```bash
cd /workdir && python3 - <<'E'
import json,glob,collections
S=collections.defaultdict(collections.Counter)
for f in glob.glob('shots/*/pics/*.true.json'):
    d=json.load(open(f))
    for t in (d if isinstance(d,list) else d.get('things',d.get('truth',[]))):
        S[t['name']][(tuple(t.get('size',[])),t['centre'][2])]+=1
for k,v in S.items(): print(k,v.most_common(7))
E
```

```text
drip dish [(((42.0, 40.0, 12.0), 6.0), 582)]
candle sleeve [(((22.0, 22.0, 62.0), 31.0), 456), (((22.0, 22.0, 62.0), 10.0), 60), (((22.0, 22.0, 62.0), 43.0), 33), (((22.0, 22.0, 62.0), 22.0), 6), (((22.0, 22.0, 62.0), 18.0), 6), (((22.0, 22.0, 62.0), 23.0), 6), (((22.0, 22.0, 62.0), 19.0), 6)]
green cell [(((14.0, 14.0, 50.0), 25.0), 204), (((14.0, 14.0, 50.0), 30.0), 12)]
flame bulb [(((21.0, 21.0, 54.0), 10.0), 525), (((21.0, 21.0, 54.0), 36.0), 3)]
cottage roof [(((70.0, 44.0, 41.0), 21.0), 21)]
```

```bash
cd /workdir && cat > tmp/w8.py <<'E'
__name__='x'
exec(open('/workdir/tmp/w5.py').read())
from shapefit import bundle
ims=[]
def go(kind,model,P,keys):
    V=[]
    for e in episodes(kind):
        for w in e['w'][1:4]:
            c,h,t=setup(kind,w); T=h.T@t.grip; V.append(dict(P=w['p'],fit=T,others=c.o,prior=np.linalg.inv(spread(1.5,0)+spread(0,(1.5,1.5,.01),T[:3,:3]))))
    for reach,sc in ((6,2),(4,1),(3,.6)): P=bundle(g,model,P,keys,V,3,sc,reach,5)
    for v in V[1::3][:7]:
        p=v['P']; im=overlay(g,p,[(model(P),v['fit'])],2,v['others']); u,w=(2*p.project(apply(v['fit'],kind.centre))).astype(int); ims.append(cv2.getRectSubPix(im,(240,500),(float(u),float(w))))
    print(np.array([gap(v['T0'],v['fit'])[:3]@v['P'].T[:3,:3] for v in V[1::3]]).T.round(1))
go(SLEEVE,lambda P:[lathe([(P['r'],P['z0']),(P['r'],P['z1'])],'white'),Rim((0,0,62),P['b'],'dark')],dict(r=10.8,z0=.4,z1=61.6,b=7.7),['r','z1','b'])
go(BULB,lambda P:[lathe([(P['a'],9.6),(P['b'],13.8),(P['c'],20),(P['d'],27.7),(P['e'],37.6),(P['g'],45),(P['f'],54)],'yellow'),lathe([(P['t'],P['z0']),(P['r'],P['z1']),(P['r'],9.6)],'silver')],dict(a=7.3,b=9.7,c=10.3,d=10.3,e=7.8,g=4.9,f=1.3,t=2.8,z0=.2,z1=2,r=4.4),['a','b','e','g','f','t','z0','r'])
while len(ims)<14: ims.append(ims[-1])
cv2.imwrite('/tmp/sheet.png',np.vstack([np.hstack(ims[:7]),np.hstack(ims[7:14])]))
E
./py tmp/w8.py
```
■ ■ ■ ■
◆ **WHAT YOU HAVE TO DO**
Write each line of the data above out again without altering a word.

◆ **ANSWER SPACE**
```bash
cd /workdir && python3 - <<'E'
import json,glob,collections
S=collections.defaultdict(collections.Counter)
for f in glob.glob('shots/*/pics/*.true.json'):
    d=json.load(open(f))
    for t in (d if isinstance(d,list) else d.get('things',d.get('truth',[]))):
        S[t['name']][(tuple(t.get('size',[])),t['centre'][2])]+=1
for k,v in S.items(): print(k,v.most_common(7))
E
```

```text
drip dish [(((42.0, 40.0, 12.0), 6.0), 582)]
candle sleeve [(((22.0, 22.0, 62.0), 31.0), 456), (((22.0, 22.0, 62.0), 10.0), 60), (((22.0, 22.0, 62.0), 43.0), 33), (((22.0, 22.0, 62.0), 22.0), 6), (((22.0, 22.0, 62.0), 18.0), 6), (((22.0, 22.0, 62.0), 23.0), 6), (((22.0, 22.0, 62.0), 19.0), 6)]
green cell [(((14.0, 14.0, 50.0), 25.0), 204), (((14.0, 14.0, 50.0), 30.0), 12)]
flame bulb [(((21.0, 21.0, 54.0), 10.0), 525), (((21.0, 21.0, 54.0), 36.0), 3)]
cottage roof [(((70.0, 44.0, 41.0), 21.0), 21)]
```

```bash
cd /workdir && cat > tmp/w8.py <<'E'
__name__='x'
exec(open('/workdir/tmp/w5.py').read())
from shapefit import bundle
ims=[]
def go(kind,model,P,keys):
    V=[]
    for e in episodes(kind):
        for w in e['w'][1:4]:
            c,h,t=setup(kind,w); T=h.T@t.grip; V.append(dict(P=w['p'],fit=T,others=c.o,prior=np.linalg.inv(spread(1.5,0)+spread(0,(1.5,1.5,.01),T[:3,:3]))))
    for reach,sc in ((6,2),(4,1),(3,.6)): P=bundle(g,model,P,keys,V,3,sc,reach,5)
    for v in V[1::3][:7]:
        p=v['P']; im=overlay(g,p,[(model(P),v['fit'])],2,v['others']); u,w=(2*p.project(apply(v['fit'],kind.centre))).astype(int); ims.append(cv2.getRectSubPix(im,(240,500),(float(u),float(w))))
    print(np.array([gap(v['T0'],v['fit'])[:3]@v['P'].T[:3,:3] for v in V[1::3]]).T.round(1))
go(SLEEVE,lambda P:[lathe([(P['r'],P['z0']),(P['r'],P['z1'])],'white'),Rim((0,0,62),P['b'],'dark')],dict(r=10.8,z0=.4,z1=61.6,b=7.7),['r','z1','b'])
go(BULB,lambda P:[lathe([(P['a'],9.6),(P['b'],13.8),(P['c'],20),(P['d'],27.7),(P['e'],37.6),(P['g'],45),(P['f'],54)],'yellow'),lathe([(P['t'],P['z0']),(P['r'],P['z1']),(P['r'],9.6)],'silver')],dict(a=7.3,b=9.7,c=10.3,d=10.3,e=7.8,g=4.9,f=1.3,t=2.8,z0=.2,z1=2,r=4.4),['a','b','e','g','f','t','z0','r'])
while len(ims)<14: ims.append(ims[-1])
cv2.imwrite('/tmp/sheet.png',np.vstack([np.hstack(ims[:7]),np.hstack(ims[7:14])]))
E
./py tmp/w8.py
```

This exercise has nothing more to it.